Referring to FIG. 3, there is presented a circuit diagram
illustrating the pixels on the liquid crystal display of FIG. 2 as
an equivalent circuit.
Each of the plurality of pixels on the liquid crystal display of
FIG. 3 includes a thin film transistor, a liquid crystal element
C.sub.LC and a storage capacitor C.sub.st.
The thin film transistor (hereinafter, referred to as "TFT")
includes a gate electrode, a first electrode and a second
electrode. The gate electrode is coupled to a corresponding one of
the plurality of gate lines Gate [1], Gate [2], . . . , Gate [n],
the first electrode (a drain electrode or a source electrode) is
coupled to a corresponding one of the plurality of data lines Data
[1], Data [2], . . . , Data [m], and the second electrode (a source
electrode or a drain electrode) is coupled to a pixel electrode
141. The TFT is turned on when a high level of gate voltage is
applied to the gate electrode to transfer the data voltage from the
data lines Data [1], Data [2], . . . , Data [m] to the pixel
electrode 141.
The liquid crystal element C.sub.LC includes a first electrode and
a second electrode.
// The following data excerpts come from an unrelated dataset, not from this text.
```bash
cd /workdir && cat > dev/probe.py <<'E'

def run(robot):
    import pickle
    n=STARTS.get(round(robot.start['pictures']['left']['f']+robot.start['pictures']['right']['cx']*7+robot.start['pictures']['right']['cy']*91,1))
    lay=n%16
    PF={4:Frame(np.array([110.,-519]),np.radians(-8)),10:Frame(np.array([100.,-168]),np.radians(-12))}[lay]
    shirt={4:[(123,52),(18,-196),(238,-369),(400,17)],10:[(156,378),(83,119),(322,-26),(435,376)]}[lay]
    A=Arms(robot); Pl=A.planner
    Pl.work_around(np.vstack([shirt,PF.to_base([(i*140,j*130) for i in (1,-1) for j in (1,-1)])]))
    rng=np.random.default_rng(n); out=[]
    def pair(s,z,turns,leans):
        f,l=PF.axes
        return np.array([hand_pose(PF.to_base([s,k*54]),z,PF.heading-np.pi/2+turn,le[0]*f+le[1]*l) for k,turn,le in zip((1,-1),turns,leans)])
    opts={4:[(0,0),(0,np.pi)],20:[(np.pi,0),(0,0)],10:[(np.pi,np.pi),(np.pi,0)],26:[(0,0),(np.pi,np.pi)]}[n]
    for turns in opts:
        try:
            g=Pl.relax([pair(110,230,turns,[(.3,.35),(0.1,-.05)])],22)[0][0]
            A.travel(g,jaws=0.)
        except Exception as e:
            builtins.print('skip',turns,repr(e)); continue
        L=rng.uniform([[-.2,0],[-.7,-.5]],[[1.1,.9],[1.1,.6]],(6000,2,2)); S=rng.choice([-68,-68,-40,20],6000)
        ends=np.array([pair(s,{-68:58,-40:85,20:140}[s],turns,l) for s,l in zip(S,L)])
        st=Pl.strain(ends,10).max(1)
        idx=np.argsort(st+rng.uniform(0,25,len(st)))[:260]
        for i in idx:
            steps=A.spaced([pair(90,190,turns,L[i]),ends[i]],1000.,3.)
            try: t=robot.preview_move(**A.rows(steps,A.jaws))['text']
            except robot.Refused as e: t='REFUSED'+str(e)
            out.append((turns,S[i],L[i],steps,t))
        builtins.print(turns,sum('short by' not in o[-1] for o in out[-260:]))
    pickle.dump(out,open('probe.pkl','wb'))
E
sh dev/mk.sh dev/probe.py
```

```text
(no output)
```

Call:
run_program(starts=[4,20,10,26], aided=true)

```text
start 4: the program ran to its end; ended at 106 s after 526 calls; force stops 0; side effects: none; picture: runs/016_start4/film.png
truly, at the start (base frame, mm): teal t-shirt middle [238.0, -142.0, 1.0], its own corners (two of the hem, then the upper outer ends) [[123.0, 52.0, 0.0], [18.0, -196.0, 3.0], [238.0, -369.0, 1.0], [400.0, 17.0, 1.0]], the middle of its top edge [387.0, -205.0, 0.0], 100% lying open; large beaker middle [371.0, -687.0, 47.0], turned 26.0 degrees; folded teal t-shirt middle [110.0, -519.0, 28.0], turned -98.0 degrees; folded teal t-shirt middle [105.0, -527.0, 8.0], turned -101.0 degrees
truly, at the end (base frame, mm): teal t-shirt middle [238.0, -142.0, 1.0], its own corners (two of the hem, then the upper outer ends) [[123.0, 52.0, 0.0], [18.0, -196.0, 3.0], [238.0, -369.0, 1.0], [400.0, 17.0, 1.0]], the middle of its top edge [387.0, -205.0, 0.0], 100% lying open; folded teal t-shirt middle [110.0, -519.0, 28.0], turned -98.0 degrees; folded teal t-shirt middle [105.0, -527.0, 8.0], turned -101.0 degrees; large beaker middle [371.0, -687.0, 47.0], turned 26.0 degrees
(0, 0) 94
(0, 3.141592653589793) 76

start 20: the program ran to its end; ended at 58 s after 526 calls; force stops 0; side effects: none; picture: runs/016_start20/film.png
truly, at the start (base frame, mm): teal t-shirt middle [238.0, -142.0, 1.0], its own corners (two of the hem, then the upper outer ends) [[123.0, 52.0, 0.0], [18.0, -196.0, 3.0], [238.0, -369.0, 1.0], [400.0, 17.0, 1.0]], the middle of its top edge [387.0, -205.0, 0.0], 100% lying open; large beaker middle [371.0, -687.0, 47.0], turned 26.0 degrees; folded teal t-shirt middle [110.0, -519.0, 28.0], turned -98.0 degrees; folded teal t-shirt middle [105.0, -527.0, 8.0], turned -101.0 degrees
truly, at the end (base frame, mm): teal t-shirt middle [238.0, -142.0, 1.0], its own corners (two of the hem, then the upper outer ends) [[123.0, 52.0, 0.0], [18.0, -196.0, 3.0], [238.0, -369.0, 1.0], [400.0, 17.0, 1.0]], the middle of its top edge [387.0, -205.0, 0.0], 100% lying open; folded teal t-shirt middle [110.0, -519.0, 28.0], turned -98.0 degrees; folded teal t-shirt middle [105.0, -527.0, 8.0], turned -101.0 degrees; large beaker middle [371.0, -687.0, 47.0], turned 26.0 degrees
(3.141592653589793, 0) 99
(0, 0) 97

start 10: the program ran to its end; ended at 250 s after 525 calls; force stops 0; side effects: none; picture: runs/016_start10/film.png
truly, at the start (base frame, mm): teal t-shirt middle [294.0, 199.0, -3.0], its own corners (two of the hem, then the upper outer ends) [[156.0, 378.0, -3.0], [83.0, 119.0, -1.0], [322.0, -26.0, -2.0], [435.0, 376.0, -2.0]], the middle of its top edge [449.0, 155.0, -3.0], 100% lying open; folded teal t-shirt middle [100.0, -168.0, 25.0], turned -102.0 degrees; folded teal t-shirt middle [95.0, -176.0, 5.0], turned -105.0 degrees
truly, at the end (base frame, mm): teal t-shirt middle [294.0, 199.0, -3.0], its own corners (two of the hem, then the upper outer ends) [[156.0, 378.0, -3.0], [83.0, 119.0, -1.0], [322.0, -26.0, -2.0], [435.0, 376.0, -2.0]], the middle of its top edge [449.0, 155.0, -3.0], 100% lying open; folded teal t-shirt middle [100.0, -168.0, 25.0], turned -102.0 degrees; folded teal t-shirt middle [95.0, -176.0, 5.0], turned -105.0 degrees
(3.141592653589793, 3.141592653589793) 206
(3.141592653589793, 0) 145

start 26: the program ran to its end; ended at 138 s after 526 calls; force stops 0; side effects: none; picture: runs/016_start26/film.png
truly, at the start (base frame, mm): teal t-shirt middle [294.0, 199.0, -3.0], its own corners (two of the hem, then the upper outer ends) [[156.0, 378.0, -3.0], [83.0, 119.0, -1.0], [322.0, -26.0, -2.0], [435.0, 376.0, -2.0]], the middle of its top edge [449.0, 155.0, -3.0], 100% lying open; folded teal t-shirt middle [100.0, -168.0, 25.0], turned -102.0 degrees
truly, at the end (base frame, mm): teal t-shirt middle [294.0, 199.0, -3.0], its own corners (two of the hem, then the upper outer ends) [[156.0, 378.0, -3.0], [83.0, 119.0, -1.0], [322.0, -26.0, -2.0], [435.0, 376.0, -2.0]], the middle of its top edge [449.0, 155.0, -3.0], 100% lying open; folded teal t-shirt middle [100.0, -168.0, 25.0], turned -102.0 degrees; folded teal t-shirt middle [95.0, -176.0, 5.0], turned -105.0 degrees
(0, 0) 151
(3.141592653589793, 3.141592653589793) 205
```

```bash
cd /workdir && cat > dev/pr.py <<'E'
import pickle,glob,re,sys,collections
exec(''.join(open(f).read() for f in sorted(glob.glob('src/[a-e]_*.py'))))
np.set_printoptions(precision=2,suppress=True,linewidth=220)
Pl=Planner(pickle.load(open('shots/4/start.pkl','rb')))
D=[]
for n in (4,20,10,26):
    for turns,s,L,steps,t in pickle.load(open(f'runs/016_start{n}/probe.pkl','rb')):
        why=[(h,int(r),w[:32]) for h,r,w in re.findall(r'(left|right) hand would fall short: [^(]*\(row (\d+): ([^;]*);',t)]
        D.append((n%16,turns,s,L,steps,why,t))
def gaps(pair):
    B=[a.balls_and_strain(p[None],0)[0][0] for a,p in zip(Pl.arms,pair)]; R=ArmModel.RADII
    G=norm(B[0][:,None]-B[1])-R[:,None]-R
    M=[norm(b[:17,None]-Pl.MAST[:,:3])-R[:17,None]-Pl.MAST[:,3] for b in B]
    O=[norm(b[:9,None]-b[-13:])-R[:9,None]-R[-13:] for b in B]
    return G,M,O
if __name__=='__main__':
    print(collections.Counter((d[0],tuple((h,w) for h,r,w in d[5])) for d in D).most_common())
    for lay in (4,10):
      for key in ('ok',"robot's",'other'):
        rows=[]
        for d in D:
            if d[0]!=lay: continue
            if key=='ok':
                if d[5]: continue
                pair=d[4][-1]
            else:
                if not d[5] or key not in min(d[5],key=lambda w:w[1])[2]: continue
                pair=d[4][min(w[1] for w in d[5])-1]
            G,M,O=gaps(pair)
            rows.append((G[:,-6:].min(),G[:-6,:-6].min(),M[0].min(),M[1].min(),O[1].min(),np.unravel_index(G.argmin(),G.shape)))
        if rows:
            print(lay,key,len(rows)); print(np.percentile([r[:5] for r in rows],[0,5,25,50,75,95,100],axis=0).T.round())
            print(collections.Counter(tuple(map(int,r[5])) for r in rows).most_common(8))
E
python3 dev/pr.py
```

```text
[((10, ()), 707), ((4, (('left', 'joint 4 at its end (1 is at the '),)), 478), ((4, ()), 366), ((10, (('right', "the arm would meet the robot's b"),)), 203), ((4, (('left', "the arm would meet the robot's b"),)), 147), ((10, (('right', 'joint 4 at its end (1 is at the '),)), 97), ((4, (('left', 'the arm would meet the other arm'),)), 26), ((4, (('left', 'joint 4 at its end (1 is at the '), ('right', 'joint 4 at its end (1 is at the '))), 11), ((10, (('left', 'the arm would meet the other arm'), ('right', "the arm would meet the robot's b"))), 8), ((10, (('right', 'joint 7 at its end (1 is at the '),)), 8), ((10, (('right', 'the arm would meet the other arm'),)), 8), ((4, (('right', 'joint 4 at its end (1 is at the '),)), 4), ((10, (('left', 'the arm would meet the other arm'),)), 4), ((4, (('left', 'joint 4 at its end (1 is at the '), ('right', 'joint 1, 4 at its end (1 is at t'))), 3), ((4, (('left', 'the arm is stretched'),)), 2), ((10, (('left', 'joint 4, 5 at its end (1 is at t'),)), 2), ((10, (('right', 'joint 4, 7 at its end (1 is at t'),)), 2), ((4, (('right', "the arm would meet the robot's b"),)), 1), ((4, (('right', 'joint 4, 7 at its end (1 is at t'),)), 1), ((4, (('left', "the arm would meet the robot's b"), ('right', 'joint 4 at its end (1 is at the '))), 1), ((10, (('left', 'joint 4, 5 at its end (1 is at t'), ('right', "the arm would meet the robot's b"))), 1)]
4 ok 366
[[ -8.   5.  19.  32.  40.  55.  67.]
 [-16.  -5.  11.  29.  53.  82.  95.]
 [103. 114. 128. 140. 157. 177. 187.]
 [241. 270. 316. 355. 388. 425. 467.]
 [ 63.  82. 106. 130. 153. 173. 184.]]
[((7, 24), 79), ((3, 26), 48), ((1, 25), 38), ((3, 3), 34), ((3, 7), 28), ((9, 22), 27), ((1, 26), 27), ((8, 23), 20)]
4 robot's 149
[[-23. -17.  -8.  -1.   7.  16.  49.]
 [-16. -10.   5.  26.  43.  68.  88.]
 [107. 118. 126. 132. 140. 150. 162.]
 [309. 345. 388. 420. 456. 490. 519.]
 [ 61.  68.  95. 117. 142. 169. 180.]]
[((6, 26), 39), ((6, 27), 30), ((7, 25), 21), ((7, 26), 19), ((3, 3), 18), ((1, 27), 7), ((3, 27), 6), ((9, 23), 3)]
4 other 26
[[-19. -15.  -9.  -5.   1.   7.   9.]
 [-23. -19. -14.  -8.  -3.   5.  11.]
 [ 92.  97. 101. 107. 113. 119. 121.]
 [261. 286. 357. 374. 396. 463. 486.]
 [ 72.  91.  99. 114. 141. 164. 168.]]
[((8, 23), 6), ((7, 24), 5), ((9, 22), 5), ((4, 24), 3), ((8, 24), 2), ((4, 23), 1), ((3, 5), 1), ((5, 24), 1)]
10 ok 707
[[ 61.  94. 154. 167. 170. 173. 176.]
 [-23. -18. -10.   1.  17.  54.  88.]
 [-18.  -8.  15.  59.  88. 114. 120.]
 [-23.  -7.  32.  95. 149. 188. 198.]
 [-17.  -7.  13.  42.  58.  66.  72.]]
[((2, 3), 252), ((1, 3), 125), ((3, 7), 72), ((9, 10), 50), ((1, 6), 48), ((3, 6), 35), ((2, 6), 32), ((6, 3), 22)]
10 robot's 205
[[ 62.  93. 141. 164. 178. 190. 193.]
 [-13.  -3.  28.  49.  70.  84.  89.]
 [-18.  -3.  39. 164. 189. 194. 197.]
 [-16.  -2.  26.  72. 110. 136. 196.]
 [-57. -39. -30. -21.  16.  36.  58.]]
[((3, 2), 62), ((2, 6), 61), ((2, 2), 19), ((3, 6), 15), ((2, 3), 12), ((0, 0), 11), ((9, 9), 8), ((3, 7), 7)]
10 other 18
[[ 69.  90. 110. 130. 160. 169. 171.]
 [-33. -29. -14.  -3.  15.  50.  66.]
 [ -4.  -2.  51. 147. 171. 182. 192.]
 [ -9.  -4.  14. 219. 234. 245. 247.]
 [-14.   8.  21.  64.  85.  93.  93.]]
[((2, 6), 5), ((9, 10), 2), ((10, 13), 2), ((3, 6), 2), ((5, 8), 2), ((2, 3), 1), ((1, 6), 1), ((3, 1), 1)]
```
The first electrode is coupled to the pixel
electrode 141 and the second electrode is coupled to a common
electrode 142. The liquid crystal element C.sub.LC controls the
amount of light transmitted or shields light by changing the
arrangement of liquid crystal molecules with an electric field in a
liquid crystal layer therein. The electric field is generated when
the data voltage is applied to the pixel electrode 141 and the
common voltage Vcom is applied from the common voltage supplier
130'.
The storage capacitor C.sub.st includes a first electrode and a
second electrode. The first electrode is coupled to the pixel
electrode 141 and the second electrode is coupled to the common
electrode 142. In other words, the storage capacitor C.sub.st is
coupled to the liquid crystal element C.sub.LC in parallel. When a
high level of gate voltage is applied to the gate electrode of the
TFT, the TFT is turned on. When the TFT is turned on, the data
voltage is applied to the pixel electrode 141 and the storage
capacitor C.sub.st stores an amount of charge equal to the voltage
difference between the pixel electrode 141 and the common electrode
142. When the TFT is turned off, the amount of charge that was
previously stored in the storage capacitor C.sub.st is supplied to
the pixel electrode 141, thereby maintaining the operation of the
liquid crystal element.
Referring to FIGS. 4a and 4b, there are presented graphs
illustrating the relationship between the data line coupled to the
pixel in the liquid crystal display of FIG. 2 and the amount of
charge in the pixel.
FIG. 4a is a graph illustrating the amount of charge in the odd
pixels coupled to the odd gate lines Gate [1], Gate [3], . . . ,
Gate [n-1]. The pixels are coupled to the data lines Data [1], Data
[2], . . . , Data [m] extending in a first direction and the odd
gate lines Gate [1], Gate [3], . . . , Gate [n-1] and the odd
common voltage lines Vcom_OL extending in a second direction
between the first side and the second side of the liquid crystal
display and crossing the plurality of data lines. Here, the odd
gate lines extend from near the second side toward the first side,
and the odd common voltage lines Vcom_OL extend from near the first
side toward the second side.
Referring to the amount of charge in the odd pixels, the delay time
of the gate voltage applied to the pixels coupled to the first data
line Data [1] is longer than that of the gate voltage applied to
the pixels coupled to other data lines Data [2], Data[3], . . . ,
Data [m], and the delay time of the common voltage is shorter than
that of the common voltage applied to the pixels coupled to other
data lines Data [2], Data [3], . . . , Data [m]. Additionally, the
delay time of the gate voltage applied to the pixels coupled to the
m data line Data [m] is shorter than that of the gate voltage
applied to the pixels coupled to other data lines Data [1],
Data[2], . . . , Data [m-1], and the delay time of the common
voltage is longer than that of the common voltage applied to the
pixels coupled to other data lines Data [1], Data [2], . . . , Data
[m-1].
Here, the difference between the delay time of the gate voltage
applied to the pixels coupled to the first data line Data [1] and
the delay time of the gate voltage applied to the pixels coupled to
the m data line Data [m] is substantially the same as the
difference between the delay time of the common voltage applied to
the pixels coupled to the first data line Data [1] and the delay
time of the common voltage applied to the pixels coupled to the m
data line Data [m]. In other words, the delay time of the gate
voltage applied to the pixels coupled to the first data line Data
[1] is compensated by the delay time of the common voltage.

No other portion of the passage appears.